Art

A year of radical reading

The necessary power of the written word for our fragile human condition

Updated 3 years ago · Published on 31 Dec 2020 1:00PM

A year of radical reading
Literature has long been a window to the world and its chaos. – Pic courtesy of Eddin Khoo, December 31, 2020

by Pauline Fan

“Life changes in the instant. The ordinary instant.”

~ Joan Didion

WHAT does literature have to say to us in 2020, this year unlike all others? Perhaps, if anything, that this year is not so strange after all, that the world has always been a place of wilderness and the unknown, and literature has long been a window to the world and its chaos. Perhaps, too, that reading is one of the most radical and meaningful acts left to us, in this time of uncertainty.

Here, then, are some of the literary moments of 2020 that left a lasting impression on me:

1.) Rereading literature of illness, death and mourning: As the Covid-19 pandemic spread like wildfire across the globe, many of us reached for our bookshelves to reread pandemic literature, to help us make sense of the chaos we found ourselves in: ‘The Plague’ by Albert Camus, ‘Pale Horse Pale Rider’ by Katherine Anne Porter, ‘Death in Venice’ by Thomas Mann, ‘The Decameron’ by Giovanni Boccaccio, or Alessandro Manzoni’s ‘The Betrothed’. Some of us, too, reached for books that teach us how to grieve and reflect on human mortality: Joan Didion’s ‘The Year of Magical Thinking’ was a close companion to me this year, as was the poetry of Paul Celan. 

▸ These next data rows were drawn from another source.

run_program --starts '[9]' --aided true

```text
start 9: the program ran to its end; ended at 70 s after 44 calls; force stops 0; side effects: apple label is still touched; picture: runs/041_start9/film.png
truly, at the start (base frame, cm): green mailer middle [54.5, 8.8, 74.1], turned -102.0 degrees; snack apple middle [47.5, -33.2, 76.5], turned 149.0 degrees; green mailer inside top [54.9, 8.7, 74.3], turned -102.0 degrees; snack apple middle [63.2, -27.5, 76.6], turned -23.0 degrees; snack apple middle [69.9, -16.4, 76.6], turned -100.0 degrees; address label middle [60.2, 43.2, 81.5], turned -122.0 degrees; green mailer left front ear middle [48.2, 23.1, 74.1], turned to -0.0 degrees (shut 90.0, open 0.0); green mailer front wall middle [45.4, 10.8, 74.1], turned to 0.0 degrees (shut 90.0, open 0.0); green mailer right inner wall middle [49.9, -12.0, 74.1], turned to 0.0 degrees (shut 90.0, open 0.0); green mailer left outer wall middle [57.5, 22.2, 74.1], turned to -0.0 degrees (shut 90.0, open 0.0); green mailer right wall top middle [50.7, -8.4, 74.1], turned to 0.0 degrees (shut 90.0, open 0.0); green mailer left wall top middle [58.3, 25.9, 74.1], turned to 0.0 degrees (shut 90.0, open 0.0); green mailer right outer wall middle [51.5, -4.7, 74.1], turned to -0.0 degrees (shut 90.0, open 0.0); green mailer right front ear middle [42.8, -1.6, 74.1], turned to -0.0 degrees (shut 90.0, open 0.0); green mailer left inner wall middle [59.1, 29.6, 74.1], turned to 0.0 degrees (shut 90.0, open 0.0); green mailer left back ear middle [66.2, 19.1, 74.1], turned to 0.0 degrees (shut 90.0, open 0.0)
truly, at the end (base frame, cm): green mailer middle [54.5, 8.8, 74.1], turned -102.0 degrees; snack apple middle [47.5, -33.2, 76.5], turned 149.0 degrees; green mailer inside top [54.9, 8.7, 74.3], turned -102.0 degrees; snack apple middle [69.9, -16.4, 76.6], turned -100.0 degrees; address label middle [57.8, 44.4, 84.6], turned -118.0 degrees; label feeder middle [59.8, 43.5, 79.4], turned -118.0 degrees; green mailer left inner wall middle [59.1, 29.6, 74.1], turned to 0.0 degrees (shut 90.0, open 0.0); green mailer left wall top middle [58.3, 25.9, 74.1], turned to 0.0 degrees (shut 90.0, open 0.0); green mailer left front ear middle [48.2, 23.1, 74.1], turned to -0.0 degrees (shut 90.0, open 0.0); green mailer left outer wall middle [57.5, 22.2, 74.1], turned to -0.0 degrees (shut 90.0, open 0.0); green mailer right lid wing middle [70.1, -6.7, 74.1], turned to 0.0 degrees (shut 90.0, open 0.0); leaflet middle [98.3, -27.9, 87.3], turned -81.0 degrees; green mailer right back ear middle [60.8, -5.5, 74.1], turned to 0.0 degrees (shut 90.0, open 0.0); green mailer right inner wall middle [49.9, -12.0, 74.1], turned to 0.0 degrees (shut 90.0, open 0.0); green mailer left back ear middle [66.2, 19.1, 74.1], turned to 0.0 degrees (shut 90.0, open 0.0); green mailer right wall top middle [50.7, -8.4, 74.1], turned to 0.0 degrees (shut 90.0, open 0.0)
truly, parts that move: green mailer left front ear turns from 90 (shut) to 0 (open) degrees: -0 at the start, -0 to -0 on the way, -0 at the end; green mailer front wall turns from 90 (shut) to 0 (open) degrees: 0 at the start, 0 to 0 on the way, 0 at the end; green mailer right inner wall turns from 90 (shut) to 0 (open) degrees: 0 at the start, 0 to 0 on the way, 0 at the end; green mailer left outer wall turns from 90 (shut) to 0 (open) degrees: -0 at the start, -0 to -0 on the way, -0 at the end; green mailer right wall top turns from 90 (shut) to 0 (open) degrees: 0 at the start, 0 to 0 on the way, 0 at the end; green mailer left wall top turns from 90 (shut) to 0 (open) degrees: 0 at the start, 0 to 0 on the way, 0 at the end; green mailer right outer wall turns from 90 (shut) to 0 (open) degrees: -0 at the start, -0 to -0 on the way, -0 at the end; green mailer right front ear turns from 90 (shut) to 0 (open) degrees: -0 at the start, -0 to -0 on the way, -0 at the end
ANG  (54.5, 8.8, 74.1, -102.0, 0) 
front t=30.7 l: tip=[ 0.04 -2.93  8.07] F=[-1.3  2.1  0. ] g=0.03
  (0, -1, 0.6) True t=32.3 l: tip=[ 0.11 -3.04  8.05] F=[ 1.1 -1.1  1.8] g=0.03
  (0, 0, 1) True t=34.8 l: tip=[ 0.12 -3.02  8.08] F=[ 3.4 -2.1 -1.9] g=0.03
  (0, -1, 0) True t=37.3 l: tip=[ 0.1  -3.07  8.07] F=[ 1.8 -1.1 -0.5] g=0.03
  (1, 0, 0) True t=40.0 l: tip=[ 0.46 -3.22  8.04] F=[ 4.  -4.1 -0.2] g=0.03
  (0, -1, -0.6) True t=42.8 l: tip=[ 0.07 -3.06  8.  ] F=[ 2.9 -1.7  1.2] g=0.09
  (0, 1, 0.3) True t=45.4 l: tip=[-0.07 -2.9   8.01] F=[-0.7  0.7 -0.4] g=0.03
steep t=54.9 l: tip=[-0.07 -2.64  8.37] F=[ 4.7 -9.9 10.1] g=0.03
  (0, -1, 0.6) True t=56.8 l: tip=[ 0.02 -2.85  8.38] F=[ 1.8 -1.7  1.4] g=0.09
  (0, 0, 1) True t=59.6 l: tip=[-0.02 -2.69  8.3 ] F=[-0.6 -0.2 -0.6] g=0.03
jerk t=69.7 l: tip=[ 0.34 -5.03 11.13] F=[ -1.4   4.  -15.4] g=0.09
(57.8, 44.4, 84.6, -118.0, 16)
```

2.) One of the most heartbreaking writings I came across this year was a poem written by Long Qiaoling, a frontliner nurse from Wuhan, the epicentre of the coronavirus pandemic. This poem, with all its literary ‘imperfections’, made its rounds on the internet in March as most of the world went into lockdown, and showed us that poetry can still speak to us deeply in the darkest hours: 

"Please allow me to remove my protective gear and mask

To separate my flesh from the armor

Let me lean my body down

Let me breathe quietly

Ah….

The slogans are yours

The praise is yours

The propaganda, the model workers, all are yours

I am just fulfilling my duties

Acting on a healer’s conscience

Often, we go bare-skinned into battle

No time to choose between life and death

Truly no high and mighty thoughts

Please don’t give me a wreath

Don’t give me applause....

Media, reporters

Please don’t bother me

The so-called truth, the numbers

I don’t have time or heart to follow

I’m exhausted day and night

To rest, to sleep

Is more important than your praises

If you can, please go and see

Those ruined homes

Is smoke rising from their hearths?

Those scattered phones in the crematorium

Have they found their owners?"

3.) 2020 saw some remarkable achievements of Malaysian literature on the world stage: 21-year-old Erica Eng won an Eisner Award for her webcomic, Fried Rice; Joshua Kam won the 2020 Epigram Books Fiction Prize for his novel, ‘How the Man in Green Saved Pahang, and Possibly the World’; Poetry collection ‘Tell Me, Kenyalang’ by Sarawak poet Kulleh Grasi, translated by literary translator Pauline Fan and published by Circumference Books, was shortlisted for the prestigious National Translation Award in Poetry and longlisted for the Best Translated Book Award in the United States; Mahua writer Ho Sok Fong’s ‘Lake Like a Mirror’, translated by Natascha Bruce and published by Granta, was shortlisted for the 2020 Warwick Prize for Women in Translation, while Long Litt Woon’s ‘The Way Through the Woods’, translated from Norwegian by Barbara Haveland and published by Scribe UK, made it to the longlist; Hanna Alkaf’s second novel, ‘The Girl and the Ghost’, published by HarperCollins, was a finalist for Kirkus Review Prize for young people’s literature.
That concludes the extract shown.